Comment le Royaume-Uni, prétendument défenseur du droit international, peut-il
considérer une initiative unilatérale d’une puissance occupante qui exploite
illégalement des terres et des ressources comme une solution « réaliste » à une
question de décolonisation que les Nations unies supervisent depuis 1963 ?
La
proposition marocaine n’est rien d’autre qu’une manœuvre politique destinée à
contourner la légalité internationale et à consolider l’occupation par le biais
d’un langage trompeur tel que le « réalisme » et la « viabilité ». En réalité,
le Maroc continue, par la force militaire, les violations systématiques des
droits humains et le soutien de puissances néocoloniales et d’acteurs
fonctionnels profondément complices dans l’alimentation des crises mondiales, à
imposer un fait accompli à un peuple sans défense, privé de ses droits civils
et politiques les plus élémentaires.
Toutes les
juridictions internationales et régionales, y compris la Haute Cour du
Royaume-Uni (2019), ainsi que tous les organes de l’ONU, ne reconnaissent
aucune souveraineté marocaine sur le Sahara occidental. En effet, la Cour
internationale de justice, dans son avis consultatif de 1975, a conclu qu’il n’y
avait pas de liens souverains entre le Maroc et le Sahara occidental. De même,
les arrêts de la Cour européenne de justice, dont le plus récent date de 2024,
affirment que tout accord économique impliquant le Sahara occidental sans le
consentement du peuple sahraoui, représenté par le Front Polisario, est
juridiquement nul. La Cour africaine des droits de l’homme et des peuples est
parvenue à une conclusion encore plus forte dans son arrêt de 2022.
Dans ce
contexte juridique et politique clair, comment le Royaume-Uni, nation
historiquement connue pour ses positions prudentes sur les différends
internationaux, peut-il ignorer ces faits et apporter un soutien implicite à un
État qui occupe un territoire sur lequel il ne détient aucune souveraineté
légitime ?
Pour toutes
ces raisons, le Front Polisario et l’ensemble de la communauté sahraouie
rejettent la proposition marocaine d’autonomie comme un stratagème colonial
destiné uniquement à conférer une fausse légitimité à une occupation militaire
illégale.

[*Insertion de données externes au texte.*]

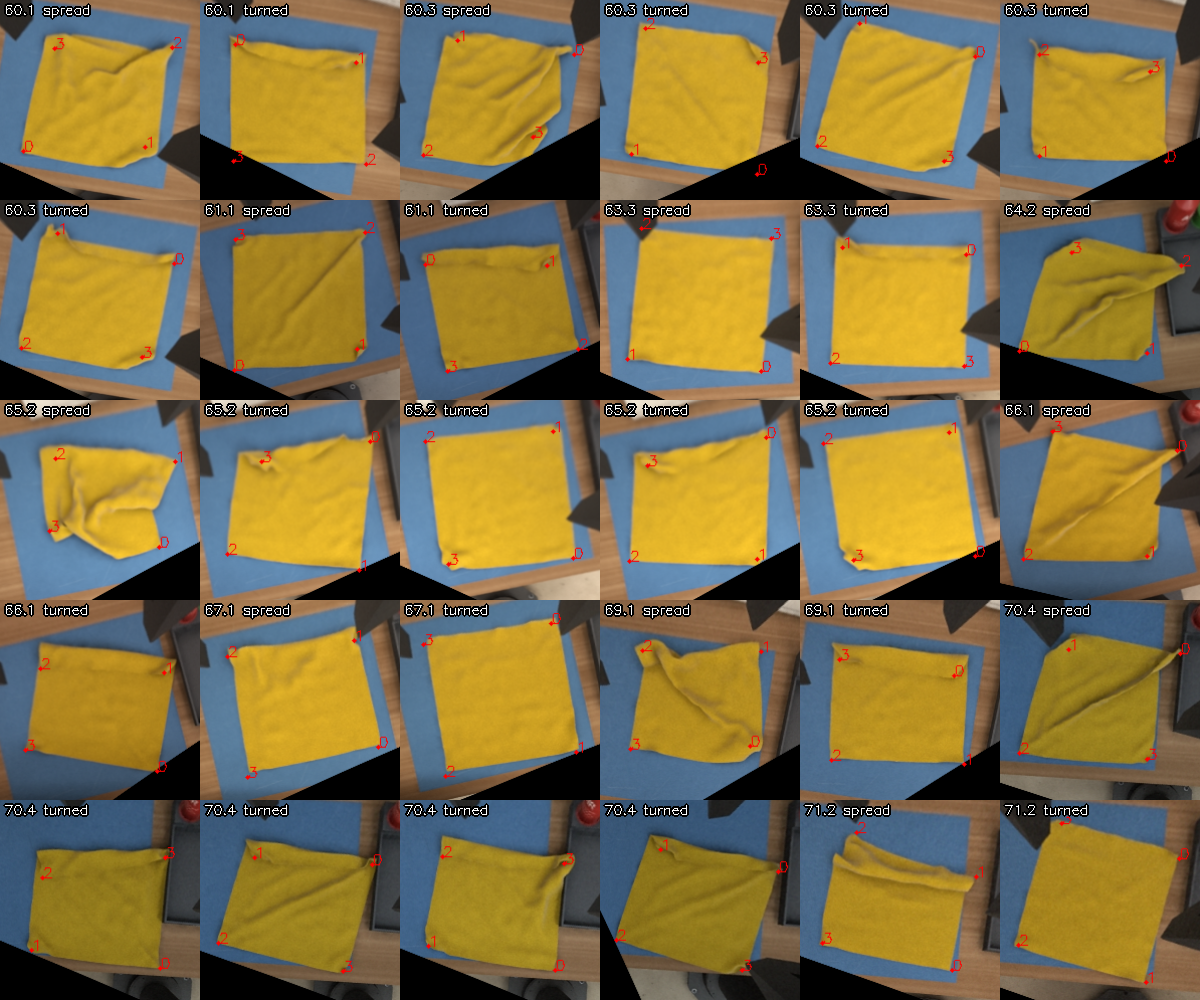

La proposition n’accorde pas au peuple sahraoui son droit inaliénable
à l’autodétermination ; au contraire, elle présume à l’avance de la
souveraineté marocaine sur le territoire et refuse aux Sahraouis la possibilité
même de choisir l’indépendance.
De plus, le
fait que la déclaration conjointe Royaume-Uni-Maroc se concentre exclusivement
sur la proposition marocaine, sans faire référence à la proposition du Front
Polisario soumise en 2007 et incluse dans le même paragraphe dans toutes les
résolutions du Conseil de sécurité depuis lors, sape le principe de neutralité
et expose un parti pris politiquement motivé. Une telle position ne sert pas la
cause de la paix ; au contraire, elle aggrave l’impasse et encourage le Maroc à
persister dans son intransigeance et ses tactiques dilatoires.
La vérité
est que le Royaume-Uni, en tant que membre permanent du Conseil de sécurité, a
une responsabilité encore plus grande de faire respecter le droit international
et les résolutions de l’ONU - qu’il s’agisse du Sahara occidental ou d’autres
questions globales. En approuvant implicitement la proposition du Maroc, la
Grande-Bretagne abdique cette responsabilité, fournit une couverture
diplomatique à l’occupation illégale, et porte gravement atteinte à sa
crédibilité, du moins aux yeux du peuple sahraoui et de ceux qui comprennent
les complexités du conflit. Plus dangereux encore, ce soutien encourage le
Maroc à continuer à faire obstruction au référendum convenu de longue date et
accepté par toutes les parties en 1991.
Une paix
véritable en Afrique du Nord ne peut être fondée sur la récompense de l’expansionnisme
militaire et de l’occupation illégale et brutale. Elle doit être fondée sur le
respect du droit des peuples à déterminer librement et honorablement leur
propre destin. Donner la priorité à des intérêts économiques perçus ou à des
alliances régionales plutôt qu’à des principes juridiques ne sert qu’à saper l’ensemble
de l’ordre international et à affaiblir la crédibilité des institutions
mondiales.
À la lumière
de ces développements, la Grande-Bretagne doit être invitée à réévaluer sa
position et à se réaligner sur la légitimité internationale, et non sur une
occupation brutale et arrogante. Soutenir le peuple sahraoui dans sa lutte pour
la liberté n’est pas simplement une position politique, c’est un véritable test
des valeurs dont la Grande-Bretagne s’enorgueillit depuis longtemps : la
justice, les droits humains et le respect des peuples.
En
conclusion, il faut reconnaître que l’occupation marocaine a perdu le peu d’autonomie
politique qu’elle prétendait avoir. Elle est désormais de plus en plus dirigée
de l’extérieur de Rabat, parfois de Tel Aviv, parfois de certains États du
Golfe bien connus ou de la France, qui sèment tous activement la discorde et
alimentent l’hostilité régionale pour servir l’agenda d’un nouvel ordre
colonial. Cet agenda se manifeste aujourd’hui par les préparatifs d’Abou Dhabi
pour accueillir une nouvelle conférence réunissant les États que l’alliance
coloniale émergente a réussi à influencer, dans le but de réimposer les
réalités coloniales dans la région et en Afrique, en commençant par le Sahara
occidental.
Cela ne
fait-il pas écho à la tristement célèbre conférence de Berlin de 1884, qui a
divisé le continent africain et ses peuples ?
Il est temps
pour les nations occidentales, en particulier la Grande-Bretagne, d’abandonner
les doubles standards et de prendre une position claire en faveur de la justice
et de la légalité internationale dans le dernier cas de décolonisation en Afrique.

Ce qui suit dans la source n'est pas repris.